# Endogenous growth model with externalities

I have a following model of endogenous growth where each firm has the following technology; $$y_t=AK_t^{1-\alpha} k_t^{\alpha} n_t^{1-\alpha}$$

The production function above defines an externality. I am asking you for Explaining what it is.

I also want you to write down both growth models, show that the equilibrium allocation of this model generates lower growth than optimal due to the positive externality of firm level capital accumulation by solving the centralized and competitive problems.

This model seems me very complicated. Therefore I am asking. If it has any special name or the same like that, please let me know. I will read something about this model from papers or lecture notes or problem sets.

Note: I dont want to write whole model. I just want to learn its interpretations and intuitively explanation.

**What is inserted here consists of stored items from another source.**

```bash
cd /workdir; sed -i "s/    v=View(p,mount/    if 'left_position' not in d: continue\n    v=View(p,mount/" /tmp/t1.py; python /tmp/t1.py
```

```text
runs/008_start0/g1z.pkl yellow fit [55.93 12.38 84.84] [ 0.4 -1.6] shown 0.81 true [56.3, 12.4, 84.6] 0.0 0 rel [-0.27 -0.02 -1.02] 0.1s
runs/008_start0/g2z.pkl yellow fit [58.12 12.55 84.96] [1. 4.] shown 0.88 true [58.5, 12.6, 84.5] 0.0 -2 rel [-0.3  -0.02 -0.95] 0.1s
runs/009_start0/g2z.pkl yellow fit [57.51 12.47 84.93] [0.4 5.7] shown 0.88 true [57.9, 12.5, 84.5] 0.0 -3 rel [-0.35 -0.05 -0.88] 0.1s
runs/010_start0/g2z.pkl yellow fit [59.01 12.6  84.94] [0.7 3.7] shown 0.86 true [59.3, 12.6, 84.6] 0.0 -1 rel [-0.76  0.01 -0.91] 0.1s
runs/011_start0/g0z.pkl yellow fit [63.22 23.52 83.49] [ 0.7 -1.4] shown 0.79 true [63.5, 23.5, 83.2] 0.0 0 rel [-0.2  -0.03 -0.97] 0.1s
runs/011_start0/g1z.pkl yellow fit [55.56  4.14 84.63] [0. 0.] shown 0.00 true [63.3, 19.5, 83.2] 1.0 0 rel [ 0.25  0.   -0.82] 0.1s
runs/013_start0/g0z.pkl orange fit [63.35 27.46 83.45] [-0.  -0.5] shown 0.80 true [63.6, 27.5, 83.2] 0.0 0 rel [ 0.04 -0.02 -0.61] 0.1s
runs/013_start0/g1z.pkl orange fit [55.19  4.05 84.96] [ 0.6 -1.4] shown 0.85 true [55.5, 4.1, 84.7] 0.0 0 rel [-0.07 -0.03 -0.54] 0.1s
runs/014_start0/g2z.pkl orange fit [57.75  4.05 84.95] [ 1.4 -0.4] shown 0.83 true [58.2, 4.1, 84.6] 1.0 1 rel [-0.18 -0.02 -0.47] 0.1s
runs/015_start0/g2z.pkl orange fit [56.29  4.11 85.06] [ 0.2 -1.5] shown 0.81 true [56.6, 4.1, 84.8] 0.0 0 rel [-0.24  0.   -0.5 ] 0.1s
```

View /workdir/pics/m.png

• Your question is very unclear. Endogenous growth model is a very large genre, you cannot simply write down a production function and ask for others to write the whole model. Jul 23, 2022 at 13:49
• No no I dont want to write whole model. I just want to learn its interpretation and intiutively explanation. I will add this note. Thank you. @Alalalalaki Jul 23, 2022 at 14:57

Essentially, a firm maximizes the following problem: $$\max_{k_t,n_t} \; A K_t^{1-\alpha}k_t^\alpha n_t^{1-\alpha} - w_tn_t - r_t k_t$$ That is, their production depends on average capital in the economy $$K_t$$, and while in equilibrium (of a representative agent economy) we will have $$k_t = K_t$$, they do not believe they have any influence over this.
However, an optimal social planner knows this and would maximize: $$\max_{k_t,n_t} \; A k_t n_t^{1-\alpha} - w_tn_t - r_t k_t$$
After you solve the firms problem, the household's maximization problem, and use the market clearing conditions, you will find that $$k_t < k^*$$ (where $$k^*$$ is the $$k_t$$ the planner would choose). That is, firms will choose inefficiently low capital ($$k_t$$) because the positive effect of choosing more capital has on the average capital in the economy ($$K_t$$) is not priced in.